In 2005, for instance, the state received only 88 per cent of usual rainfall, the lowest in the past five years. As a result, the agriculture sector saw de-growth of nearly 14 per cent, with per capita income, falling 1.5 per cent. That was the year Lalu Prasad's Rashtriya Janata Dal (RJD) lost power in Bihar, after an uninterrupted run of 15 years. Bihar voted twice in 2005 to elect MLAs. The February elections threw a hung assembly but elections held in October-November resulted in heavy reverses for the incumbent. The people perhaps felt the real impact of the fall in farm production in the second half of the year.
"To say a fall in agriculture production alone led to the kind of election verdict we had, will be too simplistic, since electoral outcome is dependent on many variables. But a farm fall would have contributed to rural distress. It would have impacted the subsistence of a large number of people living in rural areas, as fall in agriculture production tends to push up prices of food items. As there is a lack of an alternative, a depressed agricultural sector tends to have a cascading effect," argues N K Chaudhary, economist and former principal of Patna College.

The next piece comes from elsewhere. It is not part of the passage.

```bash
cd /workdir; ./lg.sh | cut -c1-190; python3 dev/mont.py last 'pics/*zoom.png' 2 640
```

Incidentally, in 2010, when Bihar went for assembly elections, was a drought year, too, as the state received only 67 per cent of the normal rainfall, the lowest since 2001. But there was no resultant fall in farm output. The sector, in fact, grew by a whopping 20 per cent in 2010-11. The incumbent, Nitish Kumar of Janata Dal (United), this time in coalition with the Bharatiya Janata Party, came back to power with a thumping majority.
"The depressed economic condition in rural Bihar forces people to migrate. It is the group consisting of small farmers and landless labour, which sends more people outside the state. In political terms, this group is more likely to vote for non-NDA (National Democratic Alliance led by the BJP) parties. A Dip in farm production means likely loss of votes for Lalu or Nitish due to migration of their likely supporters," observes Rakesh Ranjan of Patna University who has been associated with the Centre for the Study of Developing Societies (CSDS) and has been doing election surveys for many years now.
Incidentally, in the 2014 Lok Sabha elections, of the nine seats that non-NDA parties won in the state, eight received much more than the average rainfall, both in 2013 and 2014. It could, then, be safely assumed that the farm sector would have done well in those areas.